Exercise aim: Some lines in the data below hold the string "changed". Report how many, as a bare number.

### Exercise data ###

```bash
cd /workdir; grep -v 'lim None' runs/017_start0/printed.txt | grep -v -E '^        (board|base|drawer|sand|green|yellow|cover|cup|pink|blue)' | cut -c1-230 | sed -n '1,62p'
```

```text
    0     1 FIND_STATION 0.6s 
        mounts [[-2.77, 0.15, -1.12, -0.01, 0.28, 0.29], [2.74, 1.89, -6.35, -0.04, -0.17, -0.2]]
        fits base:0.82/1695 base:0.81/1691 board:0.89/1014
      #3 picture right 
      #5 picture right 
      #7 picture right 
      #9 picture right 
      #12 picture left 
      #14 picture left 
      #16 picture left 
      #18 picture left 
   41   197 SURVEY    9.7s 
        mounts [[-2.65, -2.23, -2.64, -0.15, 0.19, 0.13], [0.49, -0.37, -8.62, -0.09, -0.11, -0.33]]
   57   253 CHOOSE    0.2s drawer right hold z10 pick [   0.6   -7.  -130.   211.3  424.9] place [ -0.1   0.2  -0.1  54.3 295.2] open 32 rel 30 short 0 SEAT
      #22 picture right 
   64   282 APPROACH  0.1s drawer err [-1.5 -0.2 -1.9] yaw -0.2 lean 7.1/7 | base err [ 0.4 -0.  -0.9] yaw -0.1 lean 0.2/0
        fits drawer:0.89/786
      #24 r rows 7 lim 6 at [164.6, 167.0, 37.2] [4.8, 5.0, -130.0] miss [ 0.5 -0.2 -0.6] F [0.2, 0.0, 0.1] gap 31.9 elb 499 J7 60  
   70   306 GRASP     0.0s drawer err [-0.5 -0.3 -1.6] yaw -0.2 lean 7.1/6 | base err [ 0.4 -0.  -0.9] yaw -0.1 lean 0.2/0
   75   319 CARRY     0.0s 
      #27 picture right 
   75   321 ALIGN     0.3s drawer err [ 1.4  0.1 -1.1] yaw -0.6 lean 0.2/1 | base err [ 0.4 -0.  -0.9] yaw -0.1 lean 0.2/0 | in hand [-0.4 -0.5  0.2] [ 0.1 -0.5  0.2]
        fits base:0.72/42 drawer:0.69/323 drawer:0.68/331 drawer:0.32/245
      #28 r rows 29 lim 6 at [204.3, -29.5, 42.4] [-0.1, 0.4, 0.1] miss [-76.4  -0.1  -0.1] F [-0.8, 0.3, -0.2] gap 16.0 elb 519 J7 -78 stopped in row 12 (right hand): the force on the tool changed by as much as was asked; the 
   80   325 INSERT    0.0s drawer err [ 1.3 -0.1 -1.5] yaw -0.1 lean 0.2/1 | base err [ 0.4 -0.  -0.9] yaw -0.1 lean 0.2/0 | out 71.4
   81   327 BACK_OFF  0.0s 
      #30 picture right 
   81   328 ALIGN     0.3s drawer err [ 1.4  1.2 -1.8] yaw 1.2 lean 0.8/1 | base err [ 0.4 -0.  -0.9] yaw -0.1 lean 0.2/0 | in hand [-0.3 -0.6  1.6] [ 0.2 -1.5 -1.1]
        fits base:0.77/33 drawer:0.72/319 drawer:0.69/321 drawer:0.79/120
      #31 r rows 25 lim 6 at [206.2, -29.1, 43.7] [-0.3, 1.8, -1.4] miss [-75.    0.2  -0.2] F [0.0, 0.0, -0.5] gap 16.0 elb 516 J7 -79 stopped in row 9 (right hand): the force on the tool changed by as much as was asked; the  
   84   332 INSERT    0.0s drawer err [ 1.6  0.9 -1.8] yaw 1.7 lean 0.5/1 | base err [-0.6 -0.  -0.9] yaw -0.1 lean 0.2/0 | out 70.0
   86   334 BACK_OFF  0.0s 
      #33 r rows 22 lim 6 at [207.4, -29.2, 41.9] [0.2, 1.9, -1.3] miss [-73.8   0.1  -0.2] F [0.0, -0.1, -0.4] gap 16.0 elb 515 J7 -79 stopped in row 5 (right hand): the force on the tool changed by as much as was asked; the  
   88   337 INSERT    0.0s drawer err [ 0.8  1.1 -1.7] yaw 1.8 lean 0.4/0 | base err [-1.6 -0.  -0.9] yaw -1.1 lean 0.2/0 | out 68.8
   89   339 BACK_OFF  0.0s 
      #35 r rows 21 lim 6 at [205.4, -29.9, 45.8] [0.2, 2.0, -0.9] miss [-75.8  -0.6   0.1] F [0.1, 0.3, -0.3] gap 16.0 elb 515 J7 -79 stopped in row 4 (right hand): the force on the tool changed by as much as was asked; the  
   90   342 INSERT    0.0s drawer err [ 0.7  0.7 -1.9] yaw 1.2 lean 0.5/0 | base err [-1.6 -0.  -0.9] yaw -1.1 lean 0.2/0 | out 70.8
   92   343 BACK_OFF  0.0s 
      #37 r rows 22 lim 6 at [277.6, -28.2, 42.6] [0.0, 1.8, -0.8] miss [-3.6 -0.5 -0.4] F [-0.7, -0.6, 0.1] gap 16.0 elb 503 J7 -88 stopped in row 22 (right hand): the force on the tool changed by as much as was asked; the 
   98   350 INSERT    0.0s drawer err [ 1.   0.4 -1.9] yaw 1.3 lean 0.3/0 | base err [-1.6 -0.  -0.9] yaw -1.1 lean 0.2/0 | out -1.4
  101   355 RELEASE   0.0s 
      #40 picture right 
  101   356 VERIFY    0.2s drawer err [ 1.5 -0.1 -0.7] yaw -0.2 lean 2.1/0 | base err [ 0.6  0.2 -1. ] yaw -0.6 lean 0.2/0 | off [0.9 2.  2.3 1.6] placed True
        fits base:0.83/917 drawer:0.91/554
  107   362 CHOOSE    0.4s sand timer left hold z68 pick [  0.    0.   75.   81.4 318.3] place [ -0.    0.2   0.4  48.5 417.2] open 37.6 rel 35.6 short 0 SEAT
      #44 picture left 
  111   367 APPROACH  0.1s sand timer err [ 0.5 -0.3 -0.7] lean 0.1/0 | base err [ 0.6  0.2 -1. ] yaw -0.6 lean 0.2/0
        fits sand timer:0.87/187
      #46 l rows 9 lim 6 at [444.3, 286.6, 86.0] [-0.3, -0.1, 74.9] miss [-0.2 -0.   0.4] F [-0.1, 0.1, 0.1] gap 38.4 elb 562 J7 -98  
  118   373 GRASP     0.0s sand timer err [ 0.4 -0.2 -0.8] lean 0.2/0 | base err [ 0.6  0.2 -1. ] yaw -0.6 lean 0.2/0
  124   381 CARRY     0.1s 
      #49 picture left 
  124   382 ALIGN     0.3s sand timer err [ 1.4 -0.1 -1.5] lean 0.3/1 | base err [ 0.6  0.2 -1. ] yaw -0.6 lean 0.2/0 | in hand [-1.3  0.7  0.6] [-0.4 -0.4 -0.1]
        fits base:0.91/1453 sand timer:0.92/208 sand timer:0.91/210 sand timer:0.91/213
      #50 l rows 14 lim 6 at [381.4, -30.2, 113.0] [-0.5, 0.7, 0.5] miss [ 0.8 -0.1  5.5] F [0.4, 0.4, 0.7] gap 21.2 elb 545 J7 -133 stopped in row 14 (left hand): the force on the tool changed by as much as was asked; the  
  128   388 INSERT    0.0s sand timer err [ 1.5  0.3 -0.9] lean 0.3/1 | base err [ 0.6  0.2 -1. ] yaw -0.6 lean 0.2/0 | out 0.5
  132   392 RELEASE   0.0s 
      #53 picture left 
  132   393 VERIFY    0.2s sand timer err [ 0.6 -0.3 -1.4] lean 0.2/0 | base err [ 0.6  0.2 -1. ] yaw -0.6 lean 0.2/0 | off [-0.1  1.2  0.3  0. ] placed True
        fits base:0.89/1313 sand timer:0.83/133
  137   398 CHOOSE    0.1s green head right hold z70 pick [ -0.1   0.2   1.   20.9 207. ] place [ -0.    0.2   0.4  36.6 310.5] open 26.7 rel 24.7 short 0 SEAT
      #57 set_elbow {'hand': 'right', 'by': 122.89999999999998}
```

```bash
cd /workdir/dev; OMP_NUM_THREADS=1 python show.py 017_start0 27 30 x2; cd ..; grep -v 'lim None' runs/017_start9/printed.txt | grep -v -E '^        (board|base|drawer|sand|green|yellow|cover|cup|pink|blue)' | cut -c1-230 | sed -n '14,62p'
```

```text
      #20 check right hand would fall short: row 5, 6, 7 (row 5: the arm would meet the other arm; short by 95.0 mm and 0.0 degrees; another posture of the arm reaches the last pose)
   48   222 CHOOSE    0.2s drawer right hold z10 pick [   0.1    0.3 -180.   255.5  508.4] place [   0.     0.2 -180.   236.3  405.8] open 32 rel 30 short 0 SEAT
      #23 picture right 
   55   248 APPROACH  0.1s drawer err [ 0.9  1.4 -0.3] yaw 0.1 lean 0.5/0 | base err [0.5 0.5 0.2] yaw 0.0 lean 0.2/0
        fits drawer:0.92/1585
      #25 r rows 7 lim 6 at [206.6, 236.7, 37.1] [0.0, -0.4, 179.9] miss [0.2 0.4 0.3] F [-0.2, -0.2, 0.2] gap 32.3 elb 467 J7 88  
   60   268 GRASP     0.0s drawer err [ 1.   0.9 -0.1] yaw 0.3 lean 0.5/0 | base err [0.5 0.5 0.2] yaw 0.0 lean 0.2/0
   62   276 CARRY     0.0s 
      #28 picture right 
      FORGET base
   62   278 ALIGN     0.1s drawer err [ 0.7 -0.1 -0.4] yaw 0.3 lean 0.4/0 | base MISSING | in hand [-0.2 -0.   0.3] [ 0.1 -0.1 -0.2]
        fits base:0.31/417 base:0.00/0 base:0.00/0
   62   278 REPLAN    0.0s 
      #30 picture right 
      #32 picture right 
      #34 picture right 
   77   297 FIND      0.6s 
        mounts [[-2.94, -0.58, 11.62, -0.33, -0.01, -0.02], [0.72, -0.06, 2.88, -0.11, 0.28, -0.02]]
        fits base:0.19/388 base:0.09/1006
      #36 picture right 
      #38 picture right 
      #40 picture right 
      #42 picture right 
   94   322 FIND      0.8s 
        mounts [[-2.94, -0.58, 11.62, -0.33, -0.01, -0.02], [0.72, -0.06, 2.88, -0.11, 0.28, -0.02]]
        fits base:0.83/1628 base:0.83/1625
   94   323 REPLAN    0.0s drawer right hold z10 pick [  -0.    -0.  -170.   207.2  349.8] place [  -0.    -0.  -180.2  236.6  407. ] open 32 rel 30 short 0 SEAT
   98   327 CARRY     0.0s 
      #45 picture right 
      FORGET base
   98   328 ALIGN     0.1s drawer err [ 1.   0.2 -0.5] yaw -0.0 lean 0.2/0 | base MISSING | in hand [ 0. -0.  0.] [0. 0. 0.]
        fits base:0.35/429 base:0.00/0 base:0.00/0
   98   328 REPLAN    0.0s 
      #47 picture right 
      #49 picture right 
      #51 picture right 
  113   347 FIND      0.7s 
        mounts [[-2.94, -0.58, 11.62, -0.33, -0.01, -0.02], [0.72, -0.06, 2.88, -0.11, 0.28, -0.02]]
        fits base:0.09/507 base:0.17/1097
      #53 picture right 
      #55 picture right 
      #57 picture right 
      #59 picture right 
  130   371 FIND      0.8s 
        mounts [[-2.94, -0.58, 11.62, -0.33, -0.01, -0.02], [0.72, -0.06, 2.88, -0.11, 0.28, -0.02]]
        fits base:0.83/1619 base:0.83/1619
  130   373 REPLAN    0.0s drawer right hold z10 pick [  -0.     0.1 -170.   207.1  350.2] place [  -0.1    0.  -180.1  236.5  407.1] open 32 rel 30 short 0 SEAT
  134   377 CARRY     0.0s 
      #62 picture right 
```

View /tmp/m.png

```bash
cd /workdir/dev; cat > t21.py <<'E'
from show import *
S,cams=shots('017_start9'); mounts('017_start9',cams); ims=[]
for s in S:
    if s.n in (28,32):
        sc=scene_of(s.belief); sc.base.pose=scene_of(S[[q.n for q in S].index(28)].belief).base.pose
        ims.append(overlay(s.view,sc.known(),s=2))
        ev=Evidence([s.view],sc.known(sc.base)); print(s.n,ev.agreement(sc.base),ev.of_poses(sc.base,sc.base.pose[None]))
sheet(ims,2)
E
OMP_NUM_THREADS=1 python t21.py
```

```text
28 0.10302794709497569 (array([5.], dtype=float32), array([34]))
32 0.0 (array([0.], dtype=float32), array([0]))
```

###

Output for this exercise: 6